Unless you have an infestation or runaway property damage, avoid using poisons or traps. These are just as dangerous for your pets, and they might unintentionally harm wildlife, as well. Prevention begins with a close eye on your surroundings. Keep up with the seasonal changes and adjust as needed.

As is often the case, though, nature finds a way. Even with the cleanest home, you might still see some pests from time to time. Fortunately, you can treat emerging problems with pet-safe, homemade treatments. 

Home Treatments That Can Eliminate Pests

Treating pests at home is not overly difficult. Many types of vermin are repelled or killed by safe household ingredients. Because of this, having these remedies on hand is a great way to keep pests out while keeping pets safe.

Flies, fruit flies, and gnats can be caught with soap and vinegar traps. Use a paper funnel,  suspended over cider or wine vinegar with a drop of dish soap. The vinegar will attract the flies.  The soap will keep them trapped within.

Ants and spiders can be repelled with mixtures of vinegar, water, and essential oils. Note, however, that some pets and people are sensitive to essential oils. For spiders, mix peppermint oil and water. Spray the mixture along doors, windows, and other spider-prone areas. Eliminating all spiders is just about impossible, but you can keep them contained to the shadows, where they belong.

For ants:

  • Combine white vinegar with tea tree or peppermint oil.
  • Then, mix with a quarter-cup of water.
  • Next, pour into a spray bottle, and spray ant-heavy areas.

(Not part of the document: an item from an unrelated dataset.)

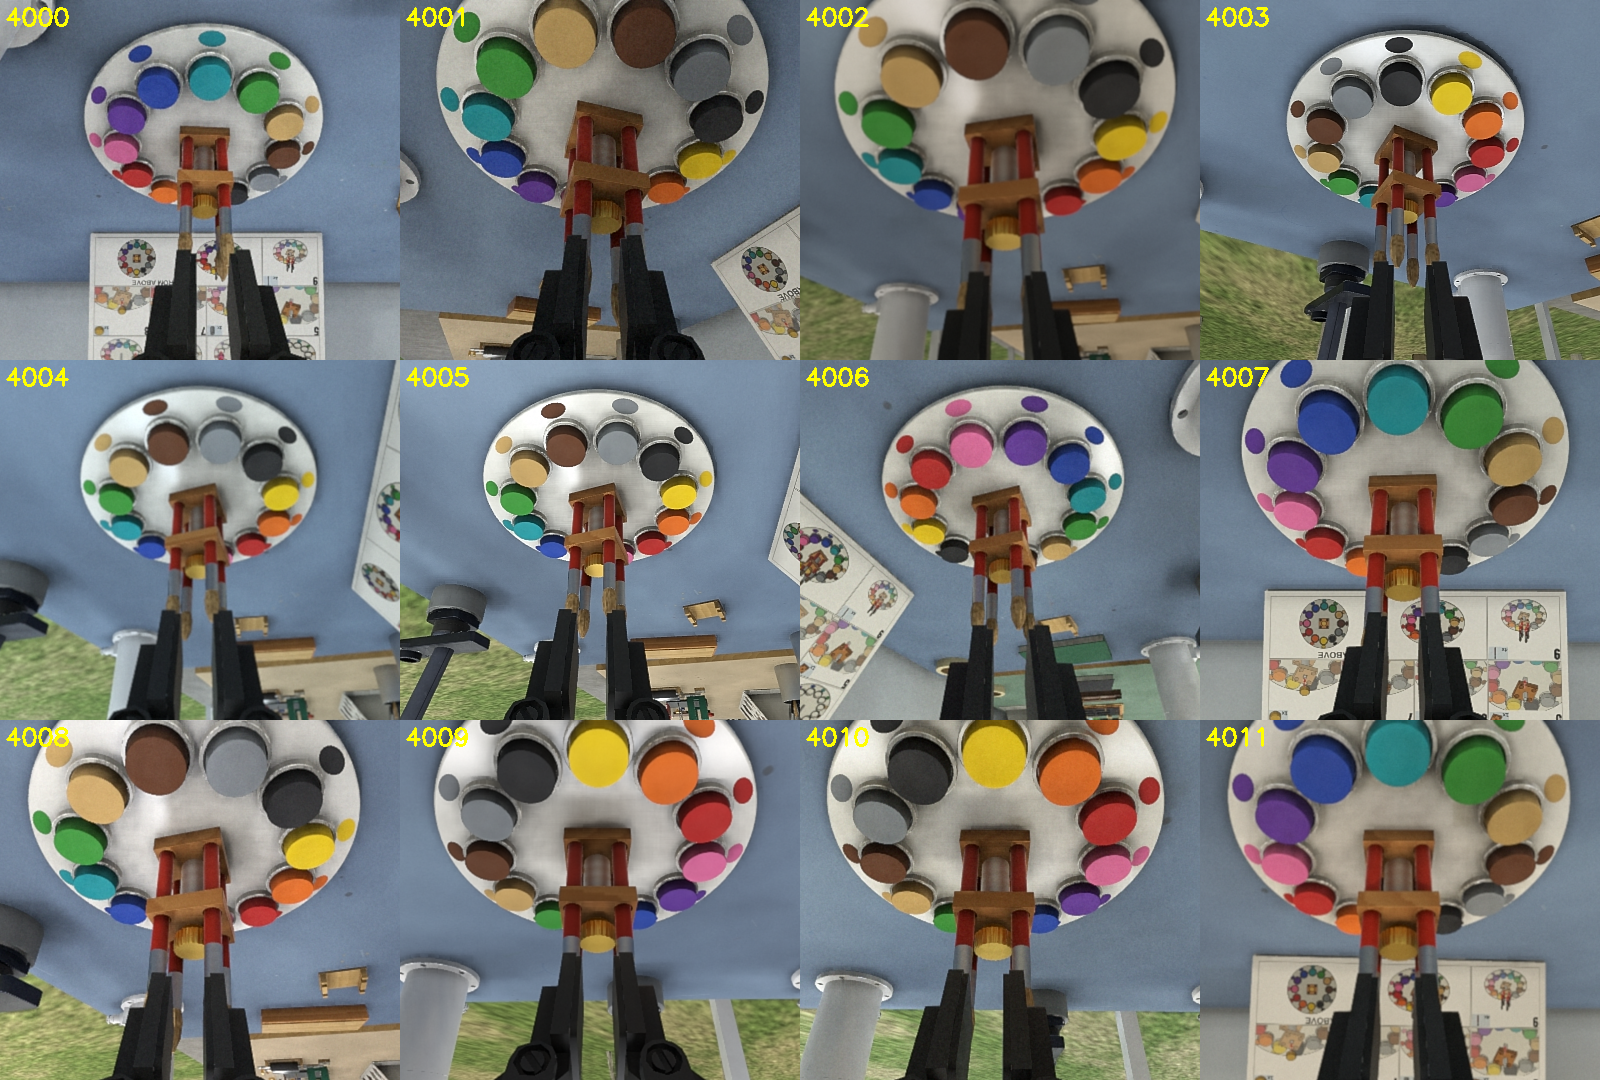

All homemade remedies have a limit. Any time you see an infestation, home remedies will be unlikely to work. Following proper pest-avoidance procedures will help avoid infestations altogether. Sometimes, though, it just happens. 

In that case, look for pet-safe professional pest control services near you. These professionals are educated on pet-safe tools and materials. With their experience, they will be able to maintain home safety while fixing the problem. 

Pests and pets just don’t mix. Though they have their role in nature, pests are welcome to stay there, and leave our homes alone. To help affirm this point, keep your home and yard tidy. Avoid clutter, high humidity, and easy sources of food that will attract pests. Seal any cracks or holes that allow easy access. 

If you decide to treat the issues yourself, remember to stay safe. Use pet-safe remedies and options. Pests can cause disease and illness in your pets, but so can poisons and traps. If needed, call in professionals that specialize in pet safety.